At some time I will tell more about our parish of Aughavas and our little townland of Graigeog. I prefer “Graigeog” to the usual spelling “Gradoge”, by the way, because the latter would lead to one pronouncing it “grad-oge”; we always said “grad -joge”; it means “village” or “hamlet”. But leaving all that aside …
Anyway, why did we emigrate? Briefly: my uncle, John Francis Kenny, played a crucial role in this. (I may have a lot more to say about Father John in the future). After studying for the priesthood he went to the US in 1930, and was a priest in rural Missouri. He enlisted as a chaplain in the US army during the war (against his bishop’s wishes).

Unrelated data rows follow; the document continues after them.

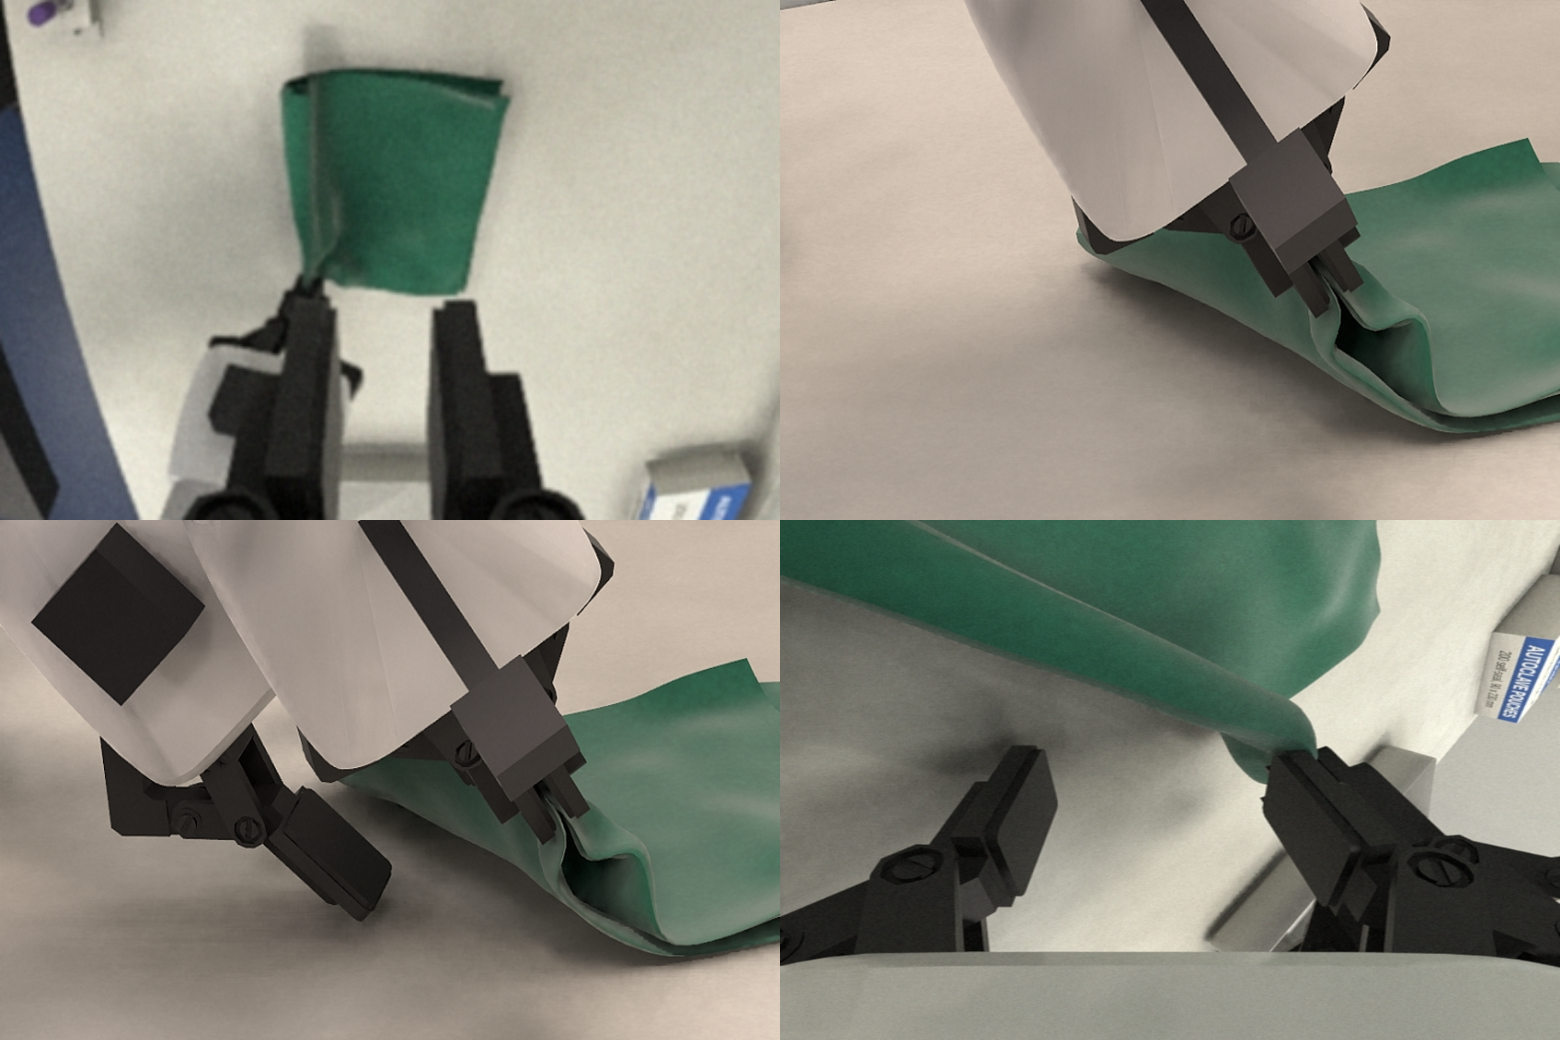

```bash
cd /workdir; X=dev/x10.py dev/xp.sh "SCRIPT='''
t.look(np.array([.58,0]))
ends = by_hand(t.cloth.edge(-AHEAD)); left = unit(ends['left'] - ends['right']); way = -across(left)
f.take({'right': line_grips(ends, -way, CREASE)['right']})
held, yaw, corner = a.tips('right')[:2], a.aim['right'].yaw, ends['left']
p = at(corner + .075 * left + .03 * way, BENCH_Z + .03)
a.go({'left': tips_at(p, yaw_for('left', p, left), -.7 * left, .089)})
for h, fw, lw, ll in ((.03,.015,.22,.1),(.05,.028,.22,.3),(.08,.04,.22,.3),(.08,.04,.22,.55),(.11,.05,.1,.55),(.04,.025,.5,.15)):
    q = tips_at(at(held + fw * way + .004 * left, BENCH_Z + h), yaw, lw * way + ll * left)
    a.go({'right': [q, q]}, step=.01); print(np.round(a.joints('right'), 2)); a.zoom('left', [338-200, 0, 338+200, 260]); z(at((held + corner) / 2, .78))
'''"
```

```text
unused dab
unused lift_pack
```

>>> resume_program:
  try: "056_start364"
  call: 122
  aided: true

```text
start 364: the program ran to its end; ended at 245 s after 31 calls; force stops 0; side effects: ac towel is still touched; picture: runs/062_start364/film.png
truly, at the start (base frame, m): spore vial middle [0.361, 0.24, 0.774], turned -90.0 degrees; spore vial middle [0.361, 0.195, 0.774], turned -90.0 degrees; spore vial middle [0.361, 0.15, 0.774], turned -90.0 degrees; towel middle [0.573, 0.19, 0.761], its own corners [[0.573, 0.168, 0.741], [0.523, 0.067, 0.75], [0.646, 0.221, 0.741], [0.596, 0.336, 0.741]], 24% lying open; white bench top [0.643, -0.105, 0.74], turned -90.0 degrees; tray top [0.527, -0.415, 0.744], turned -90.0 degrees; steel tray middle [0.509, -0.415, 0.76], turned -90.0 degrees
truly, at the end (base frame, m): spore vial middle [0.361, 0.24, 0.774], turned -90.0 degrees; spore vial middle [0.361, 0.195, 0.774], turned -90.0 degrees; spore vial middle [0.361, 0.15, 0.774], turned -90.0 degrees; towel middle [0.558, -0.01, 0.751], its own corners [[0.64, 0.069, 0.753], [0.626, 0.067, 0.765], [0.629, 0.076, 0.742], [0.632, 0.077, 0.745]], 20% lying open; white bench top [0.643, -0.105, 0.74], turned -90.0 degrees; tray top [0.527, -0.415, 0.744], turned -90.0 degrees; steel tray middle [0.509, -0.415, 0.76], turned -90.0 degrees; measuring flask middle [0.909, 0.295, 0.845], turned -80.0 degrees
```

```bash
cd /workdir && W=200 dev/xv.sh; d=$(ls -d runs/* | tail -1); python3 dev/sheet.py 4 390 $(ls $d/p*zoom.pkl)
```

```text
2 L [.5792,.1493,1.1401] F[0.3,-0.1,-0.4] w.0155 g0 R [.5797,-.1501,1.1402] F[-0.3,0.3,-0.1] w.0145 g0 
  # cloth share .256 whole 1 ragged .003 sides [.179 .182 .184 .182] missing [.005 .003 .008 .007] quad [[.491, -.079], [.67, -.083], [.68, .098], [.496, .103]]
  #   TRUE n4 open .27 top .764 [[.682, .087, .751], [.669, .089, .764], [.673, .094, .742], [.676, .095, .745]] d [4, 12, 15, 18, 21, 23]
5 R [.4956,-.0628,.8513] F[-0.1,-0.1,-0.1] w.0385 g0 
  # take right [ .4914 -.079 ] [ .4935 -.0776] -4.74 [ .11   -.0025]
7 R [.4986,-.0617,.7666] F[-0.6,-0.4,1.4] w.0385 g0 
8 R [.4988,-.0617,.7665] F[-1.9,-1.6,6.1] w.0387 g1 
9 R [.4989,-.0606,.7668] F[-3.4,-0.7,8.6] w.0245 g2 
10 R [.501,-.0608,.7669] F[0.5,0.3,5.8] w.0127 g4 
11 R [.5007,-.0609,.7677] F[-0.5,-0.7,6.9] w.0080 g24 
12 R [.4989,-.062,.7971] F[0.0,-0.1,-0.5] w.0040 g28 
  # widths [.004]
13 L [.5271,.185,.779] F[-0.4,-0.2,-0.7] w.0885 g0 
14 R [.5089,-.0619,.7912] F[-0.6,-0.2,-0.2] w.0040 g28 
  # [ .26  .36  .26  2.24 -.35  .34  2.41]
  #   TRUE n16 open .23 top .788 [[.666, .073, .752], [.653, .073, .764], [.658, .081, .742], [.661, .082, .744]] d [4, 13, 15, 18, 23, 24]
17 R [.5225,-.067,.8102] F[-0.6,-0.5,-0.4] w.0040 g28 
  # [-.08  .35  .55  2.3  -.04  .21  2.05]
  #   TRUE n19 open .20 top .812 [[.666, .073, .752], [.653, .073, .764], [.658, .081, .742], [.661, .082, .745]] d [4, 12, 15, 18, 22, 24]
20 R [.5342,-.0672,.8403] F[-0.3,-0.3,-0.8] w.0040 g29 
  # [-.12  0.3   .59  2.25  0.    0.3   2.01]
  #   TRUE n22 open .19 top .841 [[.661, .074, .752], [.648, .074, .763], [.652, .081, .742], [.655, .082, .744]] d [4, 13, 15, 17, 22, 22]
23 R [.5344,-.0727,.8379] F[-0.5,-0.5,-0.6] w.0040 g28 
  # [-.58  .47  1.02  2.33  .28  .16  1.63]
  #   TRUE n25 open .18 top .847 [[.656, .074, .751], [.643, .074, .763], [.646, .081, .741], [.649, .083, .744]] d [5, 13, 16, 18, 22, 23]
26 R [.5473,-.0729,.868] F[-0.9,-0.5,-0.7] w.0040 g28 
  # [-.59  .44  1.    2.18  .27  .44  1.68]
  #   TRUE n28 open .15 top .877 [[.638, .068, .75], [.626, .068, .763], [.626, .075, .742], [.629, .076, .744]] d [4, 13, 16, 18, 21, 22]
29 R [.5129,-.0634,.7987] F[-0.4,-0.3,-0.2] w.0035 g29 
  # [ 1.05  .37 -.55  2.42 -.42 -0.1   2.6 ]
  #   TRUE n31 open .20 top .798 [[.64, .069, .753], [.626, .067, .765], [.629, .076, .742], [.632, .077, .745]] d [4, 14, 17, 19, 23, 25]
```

In 1945 he was with the American occupation forces in Germany, and somehow managed to get a pass from the Seventh Army commander, Gen. Alexander Patch, to visit his family in Ireland for Christmas. There were complications because Eire had been neutral during the war; which may be why I remember him as wearing a funny white checked suit (not a uniform), always in a hurry to see and talk to everybody—at full volume! So there were always crowds of people around. He chain-smoked his American cigarettes, tossing them away when only half-consumed; and youngsters would pick up the “fags” and keep them from going to waste.
I might mention that Fr. John made quite a sensation when he told the neighbors what it was like to liberate a German concentration camp—which certainly dampened some of the pro-German feeling which went along with continuing bitterness toward England. One item: my brother John remembered him telling our father how he and the other officers had to take over the job of burying dead, starved prisoners (I think this was at Dachau?) – because the enlisted men assigned to that duty went berserk and began shooting the captured guards. I guess it helped to unload this on his oldest brother; my dad could be a good and comforting listener.
But the other thing he talked to my dad about was the need to emigrate. Fr. John probably had the shock of many a returning Irishman in those days, of seeing anew how backward his native land really was. John F. Kenny could always be very persuasive when he was sure he was right! And from that followed our emigration from Ireland, though not until nearly three years later.
For a man of 48 with a 40-year-old wife, starting over in a new country with four young children must have been a daunting task—even with the strong support of his priestly brother, and some (I think reluctant) promises of support from a relative already in the US who was in a position to help. I wonder if my dad was familiar with the mournful old song of emigration:
A Stór Mo Chroí, in the stranger’s land
There is plenty of wealth and wailing.
Whilst gems adorn the great and the grand
There are faces with hunger paling.
But he and our mother made the fateful decision for us all. We departed, leaving the little farm to my uncle Peter Kenny. And it all worked out.